3 E não somente isso, mas também nos gloriamos nas tribulações; sabendo que a tribulação produz a perseverança,
4 e a perseverança a experiência, e a experiência a esperança;
5 e a esperança não desaponta, porquanto o amor de Deus é derramado em nossos corações pelo Espírito Santo que nos é dado.
6 Pois, quando ainda éramos fracos, a seu tempo, Cristo morreu pelos ímpios.
7 Porque dificilmente haverá quem morra por um justo; pois poderá ser que por um homem bom alguém ouse morrer.
8 Mas Deus dá prova do seu amor para conosco, em que, quando éramos ainda pecadores, Cristo morreu por nós.
9 Logo muito mais, sendo agora justificados pelo seu sangue, seremos salvos da ira por meio dele.
10 Porque se nós, quando éramos inimigos, fomos reconciliados com Deus pela morte de seu Filho, muito mais, estando já reconciliados, seremos salvos pela sua vida.
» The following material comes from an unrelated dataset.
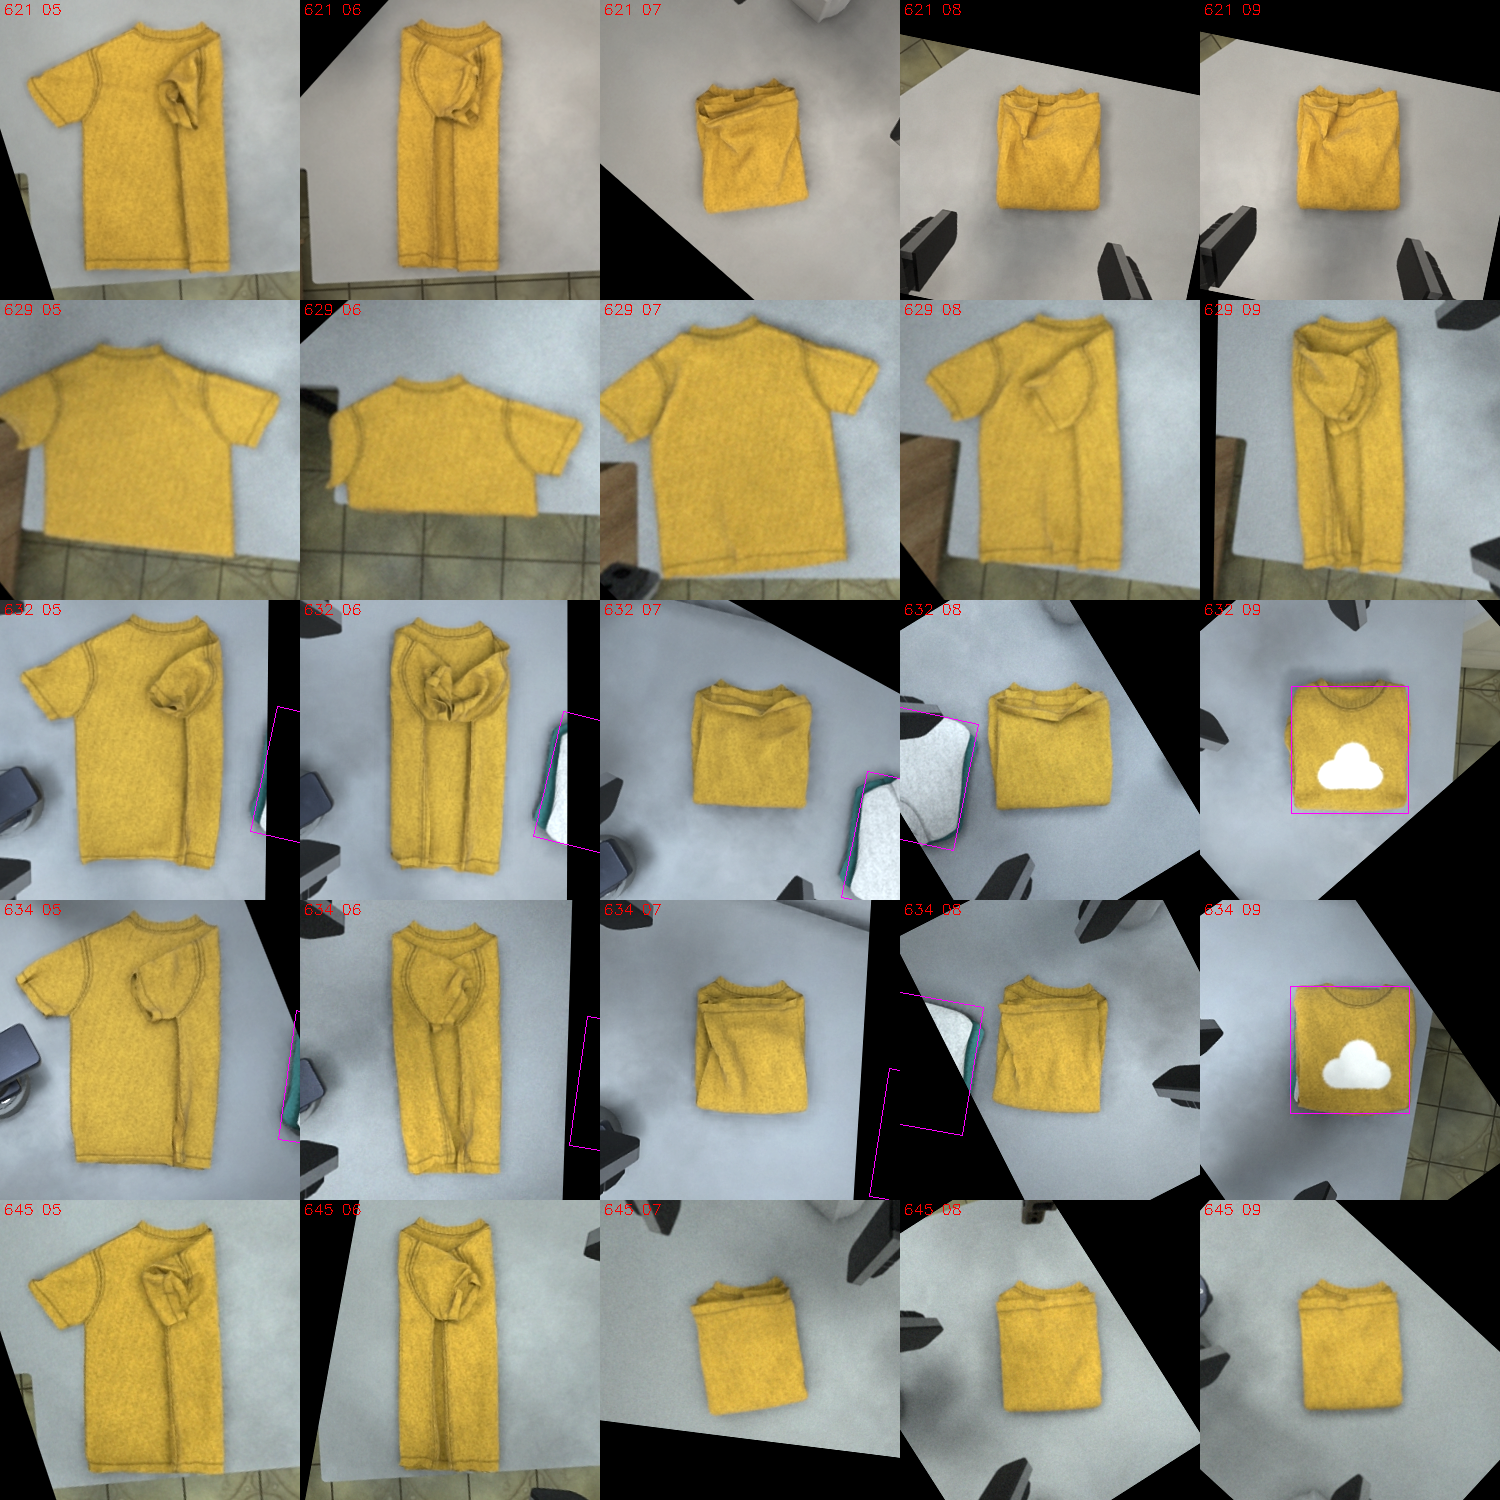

11 E não somente isso, mas também nos gloriamos em Deus por nosso Senhor Jesus Cristo, pelo qual agora temos recebido a reconciliação.

O pecado e graça

12 Portanto, assim como por um só homem entrou o pecado no mundo, e pelo pecado a morte, assim também a morte passou a todos os homens, porquanto todos pecaram.
13 Porque até o tempo da lei estava o pecado no mundo, mas o pecado não é imputado onde não há lei.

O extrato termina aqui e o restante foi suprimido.